No one mentioned the TAX advantages to leasing!!
I own a small business (unrelated to real estate) and have leased a car throughout my time in business (17 years). The tax benefit is that you can expense your entire lease payment off your top line taxes, whereas with a loan you can only expense the miles/depreciation. The lease begins to make more and more sense the more your yearly income is, and the more expensive the lease is. Thats why high income folks like doctors and lawyers etc are always driving brand new cars. They aren't idiots right? So how does the math work?
Lets say you make $60k a year and you lease a car for $500 a month ($6k a year). That $6k is expensed from your $60k income reducing your income to $54k. To figure out how much you saved you would calculated your taxes owed at $60k and then calculate your tax owed on $54k and subtract it from the first number. So what would the EFFECTIVE cost of your lease actually be? Its actually $6k (yearly lease) minus your tax savings. The result is what you ACTUALLY pay to drive that new car. You can ballpark this math by simply calculating the net amount through your tax bracket pecentage. So if you are in the 22% tax bracket, you subtract 22% of the lease payment. So you are only really paying 78% of that lease payment and the rest is savings from the tax benefit.
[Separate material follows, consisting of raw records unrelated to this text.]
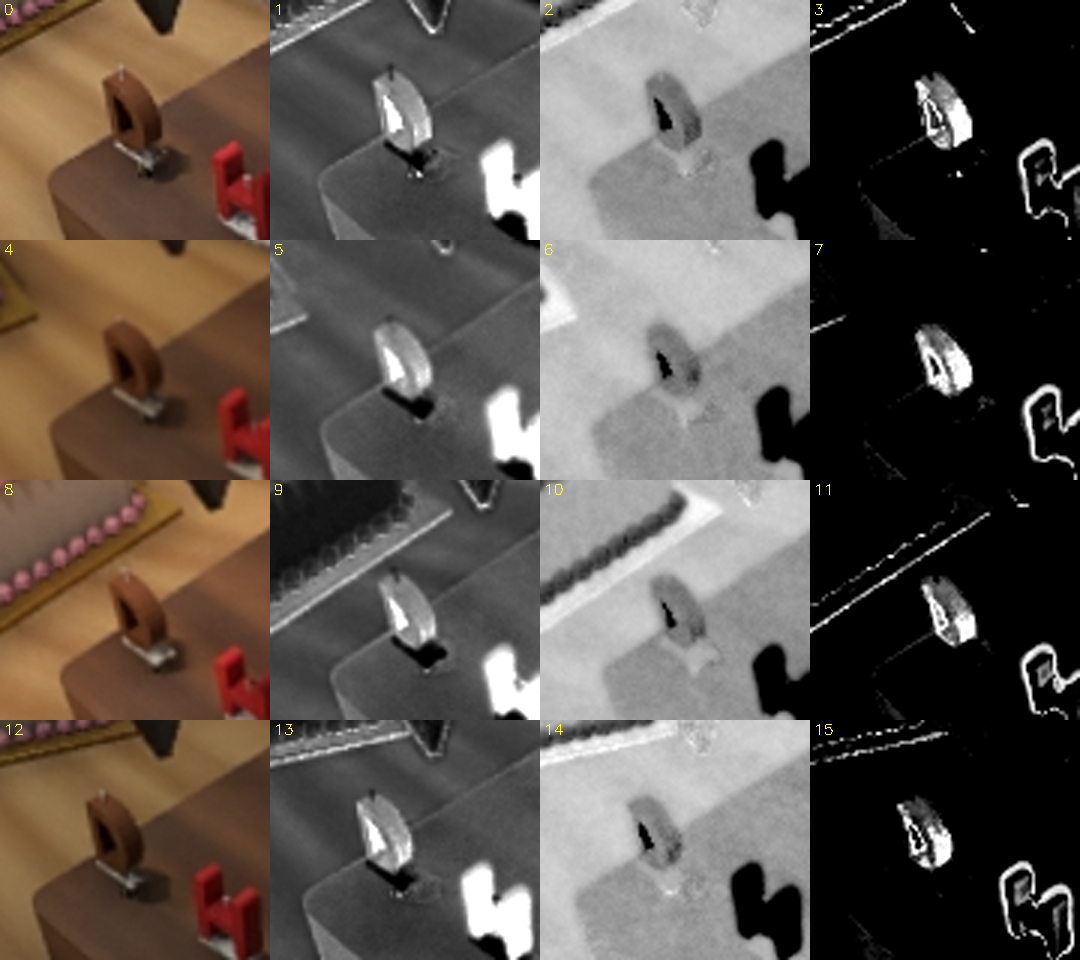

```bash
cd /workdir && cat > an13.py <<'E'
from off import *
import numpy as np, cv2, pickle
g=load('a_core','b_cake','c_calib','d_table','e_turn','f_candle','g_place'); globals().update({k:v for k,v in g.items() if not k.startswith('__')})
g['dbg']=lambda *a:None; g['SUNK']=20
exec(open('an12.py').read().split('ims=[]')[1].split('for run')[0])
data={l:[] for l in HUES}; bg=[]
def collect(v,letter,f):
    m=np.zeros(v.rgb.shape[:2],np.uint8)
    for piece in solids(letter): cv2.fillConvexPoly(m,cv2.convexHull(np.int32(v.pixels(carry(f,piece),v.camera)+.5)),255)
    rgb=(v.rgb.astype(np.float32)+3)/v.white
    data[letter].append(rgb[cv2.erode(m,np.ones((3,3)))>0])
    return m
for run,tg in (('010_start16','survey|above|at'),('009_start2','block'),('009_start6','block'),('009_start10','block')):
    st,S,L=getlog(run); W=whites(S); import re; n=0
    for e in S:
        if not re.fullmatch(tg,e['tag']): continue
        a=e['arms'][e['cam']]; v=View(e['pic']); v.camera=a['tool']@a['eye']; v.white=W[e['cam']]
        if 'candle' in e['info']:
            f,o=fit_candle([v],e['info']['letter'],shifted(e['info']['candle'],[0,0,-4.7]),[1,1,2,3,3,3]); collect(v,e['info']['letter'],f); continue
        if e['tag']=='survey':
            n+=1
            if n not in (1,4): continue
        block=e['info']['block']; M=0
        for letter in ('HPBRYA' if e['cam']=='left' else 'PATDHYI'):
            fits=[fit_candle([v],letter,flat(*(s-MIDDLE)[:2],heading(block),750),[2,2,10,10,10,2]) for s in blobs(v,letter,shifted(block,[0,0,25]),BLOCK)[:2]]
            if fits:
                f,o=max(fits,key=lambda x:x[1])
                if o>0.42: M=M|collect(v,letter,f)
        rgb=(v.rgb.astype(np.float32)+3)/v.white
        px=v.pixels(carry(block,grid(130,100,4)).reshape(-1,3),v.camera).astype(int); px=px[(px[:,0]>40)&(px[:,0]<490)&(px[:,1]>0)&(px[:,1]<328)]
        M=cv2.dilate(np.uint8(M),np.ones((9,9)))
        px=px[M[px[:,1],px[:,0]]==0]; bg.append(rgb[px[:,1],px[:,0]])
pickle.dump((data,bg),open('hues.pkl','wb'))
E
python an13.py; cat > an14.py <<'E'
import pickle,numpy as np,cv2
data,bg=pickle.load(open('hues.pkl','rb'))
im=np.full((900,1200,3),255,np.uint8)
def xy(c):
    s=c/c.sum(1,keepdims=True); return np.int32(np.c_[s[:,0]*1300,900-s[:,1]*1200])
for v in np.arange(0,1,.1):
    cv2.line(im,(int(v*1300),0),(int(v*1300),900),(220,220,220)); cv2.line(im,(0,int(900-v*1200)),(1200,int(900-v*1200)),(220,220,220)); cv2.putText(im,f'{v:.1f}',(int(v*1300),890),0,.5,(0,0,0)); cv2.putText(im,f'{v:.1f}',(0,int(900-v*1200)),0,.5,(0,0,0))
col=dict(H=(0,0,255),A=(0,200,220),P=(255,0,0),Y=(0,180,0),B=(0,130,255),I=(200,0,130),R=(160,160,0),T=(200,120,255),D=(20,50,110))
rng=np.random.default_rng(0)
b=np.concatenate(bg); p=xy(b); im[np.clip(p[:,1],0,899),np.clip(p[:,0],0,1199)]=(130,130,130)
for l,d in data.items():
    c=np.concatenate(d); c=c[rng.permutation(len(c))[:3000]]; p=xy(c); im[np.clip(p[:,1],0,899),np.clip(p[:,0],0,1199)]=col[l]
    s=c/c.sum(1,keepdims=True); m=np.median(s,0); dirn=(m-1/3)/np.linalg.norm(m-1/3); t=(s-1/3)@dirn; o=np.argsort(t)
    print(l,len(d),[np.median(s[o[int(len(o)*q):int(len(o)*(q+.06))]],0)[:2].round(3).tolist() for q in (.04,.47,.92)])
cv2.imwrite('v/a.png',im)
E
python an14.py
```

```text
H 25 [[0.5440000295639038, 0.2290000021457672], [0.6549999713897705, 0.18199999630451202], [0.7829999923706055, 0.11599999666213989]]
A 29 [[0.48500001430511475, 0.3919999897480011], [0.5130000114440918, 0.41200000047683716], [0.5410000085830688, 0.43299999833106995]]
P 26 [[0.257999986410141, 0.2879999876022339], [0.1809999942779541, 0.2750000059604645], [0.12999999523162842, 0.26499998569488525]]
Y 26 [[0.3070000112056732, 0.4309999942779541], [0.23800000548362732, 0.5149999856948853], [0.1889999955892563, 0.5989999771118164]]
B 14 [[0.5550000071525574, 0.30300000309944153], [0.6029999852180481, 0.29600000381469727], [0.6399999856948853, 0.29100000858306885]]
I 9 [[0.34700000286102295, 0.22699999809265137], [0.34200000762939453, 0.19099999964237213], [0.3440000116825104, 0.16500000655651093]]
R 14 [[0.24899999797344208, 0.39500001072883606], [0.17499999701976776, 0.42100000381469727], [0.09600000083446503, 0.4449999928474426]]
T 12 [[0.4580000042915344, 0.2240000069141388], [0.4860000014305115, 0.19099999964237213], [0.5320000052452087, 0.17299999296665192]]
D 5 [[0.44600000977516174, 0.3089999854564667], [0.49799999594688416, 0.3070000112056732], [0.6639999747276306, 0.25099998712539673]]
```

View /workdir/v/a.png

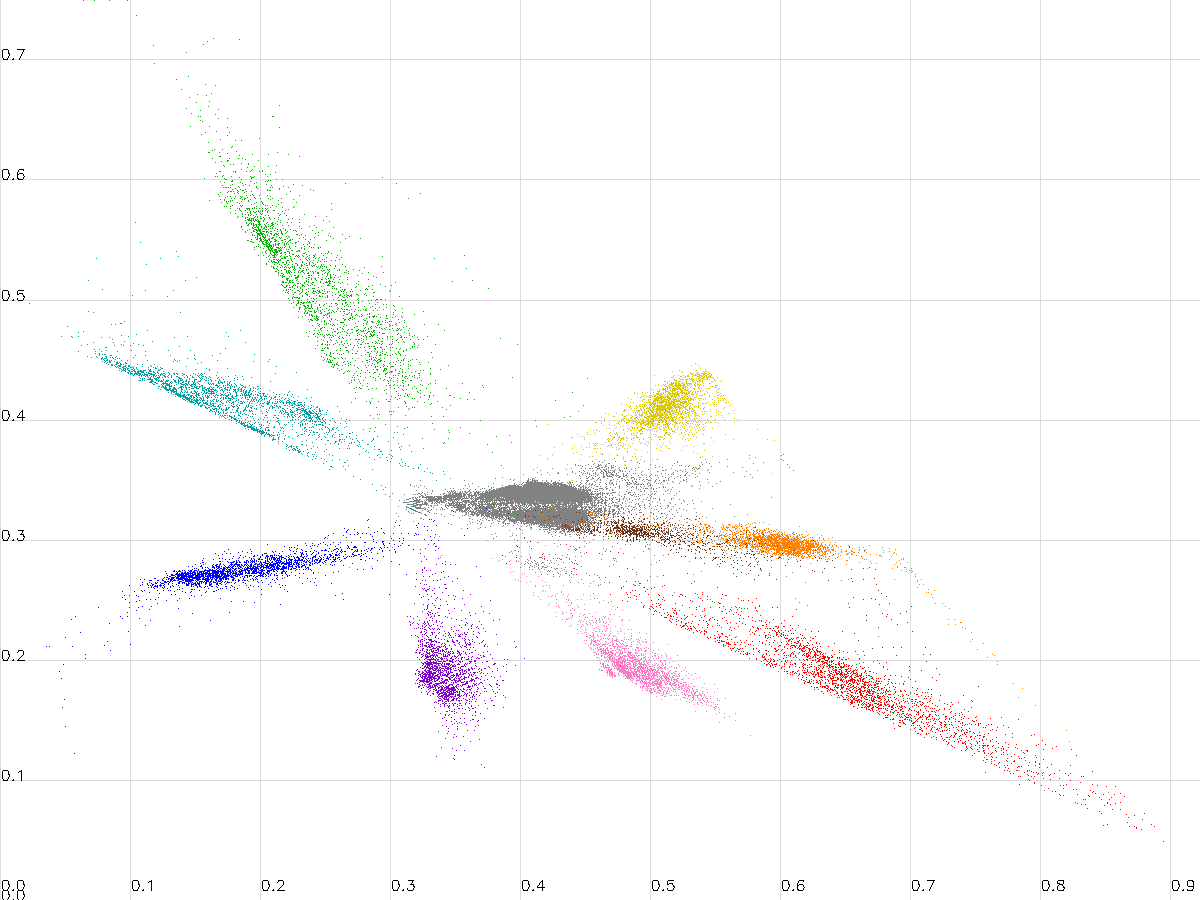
It makes even more sense if you make lots of money and you are in the highest tax bracket. Imagine 37% tax benefit taken off your lease payment. a $1,000 a month lease on a fancy BMW X5 would cost you only $630 a month once you factor in the tax advantages. If you pulled up at a traffic light next to someone with an X5 that they bought on a loan, their payment is most likely more like $1,500 a month or more. Your NET expense is $630 a month and you drive the same car!
The last point on taxes sometimes makes a HUGE difference for people. for the tax year 2018 If your taxable income after all expensing is $77,401 because you don't have a lease payment to expense, your tax bracket is 22%. If you have $10,000 a year in lease payments your taxable income is $67,401 and now you are in the 12% tax bracket.
Disclaimer, I am not an accountant and there could be things wrong with this math. But this is how I have always understood it.